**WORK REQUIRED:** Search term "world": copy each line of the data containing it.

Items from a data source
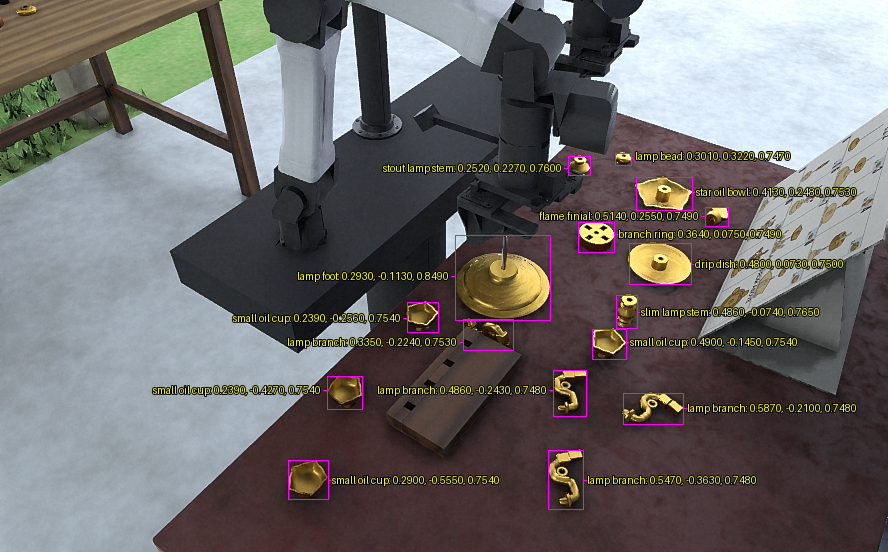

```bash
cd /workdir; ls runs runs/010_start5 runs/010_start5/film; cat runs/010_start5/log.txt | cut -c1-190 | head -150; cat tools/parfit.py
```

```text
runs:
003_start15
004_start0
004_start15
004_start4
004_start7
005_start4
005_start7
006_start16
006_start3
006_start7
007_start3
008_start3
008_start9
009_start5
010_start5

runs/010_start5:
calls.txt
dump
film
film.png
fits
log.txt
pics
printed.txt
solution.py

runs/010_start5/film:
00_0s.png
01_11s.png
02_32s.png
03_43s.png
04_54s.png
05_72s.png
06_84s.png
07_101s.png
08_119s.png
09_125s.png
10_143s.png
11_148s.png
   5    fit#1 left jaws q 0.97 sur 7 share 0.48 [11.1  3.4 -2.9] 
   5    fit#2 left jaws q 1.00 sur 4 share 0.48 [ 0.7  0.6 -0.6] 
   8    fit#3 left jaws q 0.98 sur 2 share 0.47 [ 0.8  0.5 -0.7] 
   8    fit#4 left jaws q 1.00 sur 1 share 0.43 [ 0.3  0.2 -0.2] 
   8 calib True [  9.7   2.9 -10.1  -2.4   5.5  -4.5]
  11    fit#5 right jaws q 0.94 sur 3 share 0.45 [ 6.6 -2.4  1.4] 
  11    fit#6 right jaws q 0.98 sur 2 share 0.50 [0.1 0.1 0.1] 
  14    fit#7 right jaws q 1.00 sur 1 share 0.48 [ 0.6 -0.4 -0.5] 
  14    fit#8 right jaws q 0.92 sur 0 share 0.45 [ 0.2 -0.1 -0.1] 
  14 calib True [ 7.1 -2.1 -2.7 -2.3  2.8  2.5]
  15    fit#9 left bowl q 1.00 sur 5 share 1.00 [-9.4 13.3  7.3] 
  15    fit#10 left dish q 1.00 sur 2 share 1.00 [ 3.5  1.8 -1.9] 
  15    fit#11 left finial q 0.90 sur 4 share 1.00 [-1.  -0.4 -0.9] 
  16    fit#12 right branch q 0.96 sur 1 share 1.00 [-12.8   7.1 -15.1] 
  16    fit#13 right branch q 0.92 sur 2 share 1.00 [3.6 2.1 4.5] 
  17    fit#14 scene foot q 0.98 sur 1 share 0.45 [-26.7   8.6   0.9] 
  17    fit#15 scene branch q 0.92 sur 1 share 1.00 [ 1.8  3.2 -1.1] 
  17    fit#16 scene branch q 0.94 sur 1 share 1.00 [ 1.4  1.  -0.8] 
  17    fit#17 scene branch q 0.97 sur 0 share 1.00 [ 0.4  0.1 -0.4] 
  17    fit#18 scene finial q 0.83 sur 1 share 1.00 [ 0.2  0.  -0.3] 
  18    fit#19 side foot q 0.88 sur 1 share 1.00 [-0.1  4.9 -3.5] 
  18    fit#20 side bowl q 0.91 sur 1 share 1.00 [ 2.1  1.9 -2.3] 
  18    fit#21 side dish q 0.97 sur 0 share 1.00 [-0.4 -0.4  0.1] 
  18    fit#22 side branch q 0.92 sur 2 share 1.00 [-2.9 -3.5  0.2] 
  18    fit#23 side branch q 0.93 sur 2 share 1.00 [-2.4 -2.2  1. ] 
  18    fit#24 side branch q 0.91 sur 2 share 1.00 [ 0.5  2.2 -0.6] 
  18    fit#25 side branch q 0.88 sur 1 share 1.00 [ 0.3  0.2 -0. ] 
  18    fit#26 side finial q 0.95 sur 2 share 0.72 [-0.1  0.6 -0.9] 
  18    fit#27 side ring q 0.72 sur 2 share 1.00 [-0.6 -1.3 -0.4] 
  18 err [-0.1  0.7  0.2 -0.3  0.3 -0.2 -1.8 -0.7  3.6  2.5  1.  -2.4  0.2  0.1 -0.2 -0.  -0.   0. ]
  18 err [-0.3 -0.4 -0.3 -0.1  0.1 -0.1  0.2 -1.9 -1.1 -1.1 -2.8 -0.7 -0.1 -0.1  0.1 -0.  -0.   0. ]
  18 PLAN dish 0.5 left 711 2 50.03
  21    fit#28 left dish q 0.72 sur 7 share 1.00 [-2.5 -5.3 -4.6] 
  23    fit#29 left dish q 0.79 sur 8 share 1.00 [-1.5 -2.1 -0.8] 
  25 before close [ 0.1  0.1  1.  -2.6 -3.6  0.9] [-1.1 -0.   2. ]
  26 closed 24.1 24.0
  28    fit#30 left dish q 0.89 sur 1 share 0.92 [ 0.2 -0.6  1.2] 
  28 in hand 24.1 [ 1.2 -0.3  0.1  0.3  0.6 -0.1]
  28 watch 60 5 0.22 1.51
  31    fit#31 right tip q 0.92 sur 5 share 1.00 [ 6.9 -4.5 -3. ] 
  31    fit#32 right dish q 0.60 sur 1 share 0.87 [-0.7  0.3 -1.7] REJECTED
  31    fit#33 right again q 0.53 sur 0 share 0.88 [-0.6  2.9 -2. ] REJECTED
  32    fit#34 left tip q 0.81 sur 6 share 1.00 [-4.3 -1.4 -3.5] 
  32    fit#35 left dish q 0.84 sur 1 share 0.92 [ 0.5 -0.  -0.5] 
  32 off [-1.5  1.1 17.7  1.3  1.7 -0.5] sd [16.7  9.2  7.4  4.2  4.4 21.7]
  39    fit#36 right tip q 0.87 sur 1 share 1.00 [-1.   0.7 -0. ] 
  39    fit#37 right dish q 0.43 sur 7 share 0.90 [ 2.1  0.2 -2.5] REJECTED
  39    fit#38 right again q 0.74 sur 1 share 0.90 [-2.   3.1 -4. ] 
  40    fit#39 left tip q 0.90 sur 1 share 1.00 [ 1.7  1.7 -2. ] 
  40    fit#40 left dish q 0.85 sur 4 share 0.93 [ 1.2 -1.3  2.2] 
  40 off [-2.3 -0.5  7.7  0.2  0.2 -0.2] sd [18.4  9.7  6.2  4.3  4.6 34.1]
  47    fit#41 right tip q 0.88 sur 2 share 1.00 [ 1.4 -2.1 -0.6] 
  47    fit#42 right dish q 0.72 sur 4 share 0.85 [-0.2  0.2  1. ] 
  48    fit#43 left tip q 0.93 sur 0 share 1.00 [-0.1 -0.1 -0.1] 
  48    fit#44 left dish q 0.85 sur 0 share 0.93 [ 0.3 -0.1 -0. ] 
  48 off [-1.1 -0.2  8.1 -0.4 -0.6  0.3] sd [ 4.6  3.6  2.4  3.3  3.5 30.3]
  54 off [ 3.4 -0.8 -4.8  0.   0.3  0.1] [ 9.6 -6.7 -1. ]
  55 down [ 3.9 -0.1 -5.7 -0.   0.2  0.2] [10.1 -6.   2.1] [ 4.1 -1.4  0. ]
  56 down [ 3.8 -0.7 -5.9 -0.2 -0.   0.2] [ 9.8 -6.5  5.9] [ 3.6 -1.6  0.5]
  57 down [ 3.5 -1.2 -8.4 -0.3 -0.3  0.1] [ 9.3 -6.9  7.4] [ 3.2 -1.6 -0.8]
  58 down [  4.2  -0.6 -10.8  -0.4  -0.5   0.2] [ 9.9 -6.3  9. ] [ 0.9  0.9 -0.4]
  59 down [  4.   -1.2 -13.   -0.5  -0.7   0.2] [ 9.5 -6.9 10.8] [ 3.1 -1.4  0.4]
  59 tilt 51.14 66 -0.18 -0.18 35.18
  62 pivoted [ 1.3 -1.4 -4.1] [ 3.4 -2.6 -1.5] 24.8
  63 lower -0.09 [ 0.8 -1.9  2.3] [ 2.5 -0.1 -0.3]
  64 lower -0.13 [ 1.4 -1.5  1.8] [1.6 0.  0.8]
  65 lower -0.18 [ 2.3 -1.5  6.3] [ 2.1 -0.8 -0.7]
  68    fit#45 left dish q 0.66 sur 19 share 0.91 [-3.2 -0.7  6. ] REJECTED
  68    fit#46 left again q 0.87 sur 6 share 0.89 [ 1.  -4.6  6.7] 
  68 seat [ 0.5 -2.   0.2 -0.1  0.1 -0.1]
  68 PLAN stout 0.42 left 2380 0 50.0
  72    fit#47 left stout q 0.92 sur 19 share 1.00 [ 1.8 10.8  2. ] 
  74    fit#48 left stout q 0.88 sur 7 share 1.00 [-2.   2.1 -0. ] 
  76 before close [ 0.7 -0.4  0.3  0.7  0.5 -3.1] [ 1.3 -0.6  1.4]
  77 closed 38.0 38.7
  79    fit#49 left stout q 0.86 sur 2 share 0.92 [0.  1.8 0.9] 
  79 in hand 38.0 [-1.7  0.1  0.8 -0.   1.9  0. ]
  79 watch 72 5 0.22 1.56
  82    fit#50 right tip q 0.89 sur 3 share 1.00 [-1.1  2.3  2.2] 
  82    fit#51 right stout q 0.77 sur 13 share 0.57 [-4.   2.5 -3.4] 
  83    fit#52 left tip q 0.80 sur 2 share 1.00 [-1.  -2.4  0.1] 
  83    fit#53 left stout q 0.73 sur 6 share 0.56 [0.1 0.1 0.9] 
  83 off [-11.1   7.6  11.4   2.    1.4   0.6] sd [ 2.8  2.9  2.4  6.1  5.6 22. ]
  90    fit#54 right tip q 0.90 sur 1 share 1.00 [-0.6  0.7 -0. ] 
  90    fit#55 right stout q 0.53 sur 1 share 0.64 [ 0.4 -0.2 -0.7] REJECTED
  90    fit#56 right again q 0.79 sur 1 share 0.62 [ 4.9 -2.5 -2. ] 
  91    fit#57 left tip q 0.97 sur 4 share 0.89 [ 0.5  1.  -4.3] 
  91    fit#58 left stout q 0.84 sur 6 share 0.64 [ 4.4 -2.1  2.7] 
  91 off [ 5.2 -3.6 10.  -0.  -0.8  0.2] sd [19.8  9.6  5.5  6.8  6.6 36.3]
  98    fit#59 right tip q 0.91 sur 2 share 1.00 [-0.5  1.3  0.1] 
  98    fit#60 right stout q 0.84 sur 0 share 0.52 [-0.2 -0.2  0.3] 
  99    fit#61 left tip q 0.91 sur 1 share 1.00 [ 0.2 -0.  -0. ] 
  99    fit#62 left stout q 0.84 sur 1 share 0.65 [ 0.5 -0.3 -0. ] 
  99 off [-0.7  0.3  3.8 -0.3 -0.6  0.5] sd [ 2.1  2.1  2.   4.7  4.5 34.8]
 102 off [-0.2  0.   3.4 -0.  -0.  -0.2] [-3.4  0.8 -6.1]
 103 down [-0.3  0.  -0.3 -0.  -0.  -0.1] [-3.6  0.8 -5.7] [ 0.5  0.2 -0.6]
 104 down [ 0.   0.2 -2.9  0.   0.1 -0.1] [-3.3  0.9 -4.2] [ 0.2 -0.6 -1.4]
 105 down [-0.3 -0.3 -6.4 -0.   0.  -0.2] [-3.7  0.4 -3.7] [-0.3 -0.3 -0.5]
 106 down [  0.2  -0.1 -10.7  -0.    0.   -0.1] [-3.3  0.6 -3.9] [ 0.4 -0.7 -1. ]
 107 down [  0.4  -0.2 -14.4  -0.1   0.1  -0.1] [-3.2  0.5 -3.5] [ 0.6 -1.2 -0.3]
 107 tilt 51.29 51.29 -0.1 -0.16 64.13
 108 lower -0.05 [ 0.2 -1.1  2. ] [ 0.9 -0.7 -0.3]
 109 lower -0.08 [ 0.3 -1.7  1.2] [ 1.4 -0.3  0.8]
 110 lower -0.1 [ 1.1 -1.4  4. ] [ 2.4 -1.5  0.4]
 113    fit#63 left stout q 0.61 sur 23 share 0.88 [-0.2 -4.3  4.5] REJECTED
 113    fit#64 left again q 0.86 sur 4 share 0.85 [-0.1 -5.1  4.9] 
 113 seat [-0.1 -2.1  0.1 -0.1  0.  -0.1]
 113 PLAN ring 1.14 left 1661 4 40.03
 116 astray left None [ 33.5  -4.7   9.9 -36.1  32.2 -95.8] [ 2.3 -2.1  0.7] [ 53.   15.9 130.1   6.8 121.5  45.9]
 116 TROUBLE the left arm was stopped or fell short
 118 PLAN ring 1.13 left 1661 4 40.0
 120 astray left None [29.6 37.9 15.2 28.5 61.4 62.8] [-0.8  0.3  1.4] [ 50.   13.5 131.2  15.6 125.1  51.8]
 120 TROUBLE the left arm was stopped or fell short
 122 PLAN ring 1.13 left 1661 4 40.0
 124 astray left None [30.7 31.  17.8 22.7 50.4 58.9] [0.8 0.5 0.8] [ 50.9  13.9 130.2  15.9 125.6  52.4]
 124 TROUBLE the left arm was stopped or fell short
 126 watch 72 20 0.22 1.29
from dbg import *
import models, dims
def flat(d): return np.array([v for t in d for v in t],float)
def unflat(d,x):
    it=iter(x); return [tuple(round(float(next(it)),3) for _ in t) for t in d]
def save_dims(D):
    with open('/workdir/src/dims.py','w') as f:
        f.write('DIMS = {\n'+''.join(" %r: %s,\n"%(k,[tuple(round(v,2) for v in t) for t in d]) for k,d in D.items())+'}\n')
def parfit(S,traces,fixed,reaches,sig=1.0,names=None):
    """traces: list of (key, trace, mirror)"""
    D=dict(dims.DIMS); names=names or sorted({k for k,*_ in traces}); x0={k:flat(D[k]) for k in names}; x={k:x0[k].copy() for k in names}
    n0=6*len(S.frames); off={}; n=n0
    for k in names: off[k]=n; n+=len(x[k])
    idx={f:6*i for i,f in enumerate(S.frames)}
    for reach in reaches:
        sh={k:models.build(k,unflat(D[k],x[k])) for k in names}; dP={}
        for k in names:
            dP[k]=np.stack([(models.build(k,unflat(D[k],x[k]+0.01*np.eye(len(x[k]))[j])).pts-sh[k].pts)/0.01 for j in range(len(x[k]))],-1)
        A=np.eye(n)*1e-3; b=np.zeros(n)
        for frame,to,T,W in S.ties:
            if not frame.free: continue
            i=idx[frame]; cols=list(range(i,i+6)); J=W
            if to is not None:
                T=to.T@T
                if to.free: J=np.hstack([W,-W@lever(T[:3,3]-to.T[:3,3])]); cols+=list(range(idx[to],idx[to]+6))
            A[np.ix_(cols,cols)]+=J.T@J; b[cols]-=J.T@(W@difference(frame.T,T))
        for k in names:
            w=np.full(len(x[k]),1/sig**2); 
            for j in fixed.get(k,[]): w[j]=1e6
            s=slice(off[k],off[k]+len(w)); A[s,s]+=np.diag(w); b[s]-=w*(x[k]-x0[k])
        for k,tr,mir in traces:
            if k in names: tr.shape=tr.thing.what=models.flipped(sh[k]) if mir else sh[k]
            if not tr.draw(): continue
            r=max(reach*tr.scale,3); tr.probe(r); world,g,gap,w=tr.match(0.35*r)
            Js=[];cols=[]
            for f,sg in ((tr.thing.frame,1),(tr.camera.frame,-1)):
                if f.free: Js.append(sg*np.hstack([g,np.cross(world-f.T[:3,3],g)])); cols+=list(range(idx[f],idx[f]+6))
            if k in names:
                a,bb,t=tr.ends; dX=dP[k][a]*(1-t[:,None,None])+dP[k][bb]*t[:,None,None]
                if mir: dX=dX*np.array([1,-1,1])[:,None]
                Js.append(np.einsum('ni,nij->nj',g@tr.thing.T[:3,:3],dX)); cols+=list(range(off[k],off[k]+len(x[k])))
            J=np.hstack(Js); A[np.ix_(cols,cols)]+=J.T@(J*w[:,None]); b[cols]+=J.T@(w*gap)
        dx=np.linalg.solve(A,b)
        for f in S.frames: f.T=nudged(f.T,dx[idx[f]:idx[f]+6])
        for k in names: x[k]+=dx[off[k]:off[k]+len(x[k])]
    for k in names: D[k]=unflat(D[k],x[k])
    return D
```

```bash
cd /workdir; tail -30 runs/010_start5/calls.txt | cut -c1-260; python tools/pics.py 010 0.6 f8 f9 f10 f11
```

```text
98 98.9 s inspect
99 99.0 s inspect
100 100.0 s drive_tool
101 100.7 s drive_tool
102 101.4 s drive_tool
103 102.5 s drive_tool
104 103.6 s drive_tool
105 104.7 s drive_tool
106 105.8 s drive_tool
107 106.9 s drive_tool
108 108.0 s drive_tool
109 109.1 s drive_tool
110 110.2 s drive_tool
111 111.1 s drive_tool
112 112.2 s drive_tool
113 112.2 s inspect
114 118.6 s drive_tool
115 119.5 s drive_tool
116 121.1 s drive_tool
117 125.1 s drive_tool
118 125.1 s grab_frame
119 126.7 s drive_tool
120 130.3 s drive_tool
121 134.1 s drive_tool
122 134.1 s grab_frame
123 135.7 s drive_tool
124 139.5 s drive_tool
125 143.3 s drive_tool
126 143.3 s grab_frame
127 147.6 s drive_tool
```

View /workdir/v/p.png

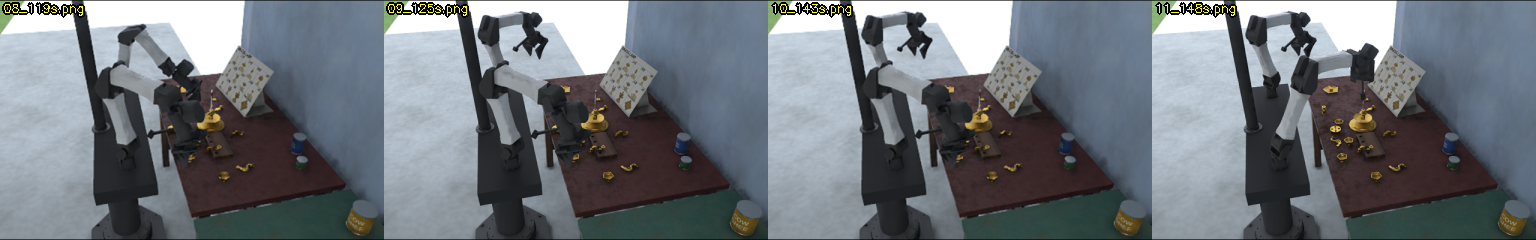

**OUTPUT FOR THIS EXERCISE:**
            r=max(reach*tr.scale,3); tr.probe(r); world,g,gap,w=tr.match(0.35*r)
                if f.free: Js.append(sg*np.hstack([g,np.cross(world-f.T[:3,3],g)])); cols+=list(range(idx[f],idx[f]+6))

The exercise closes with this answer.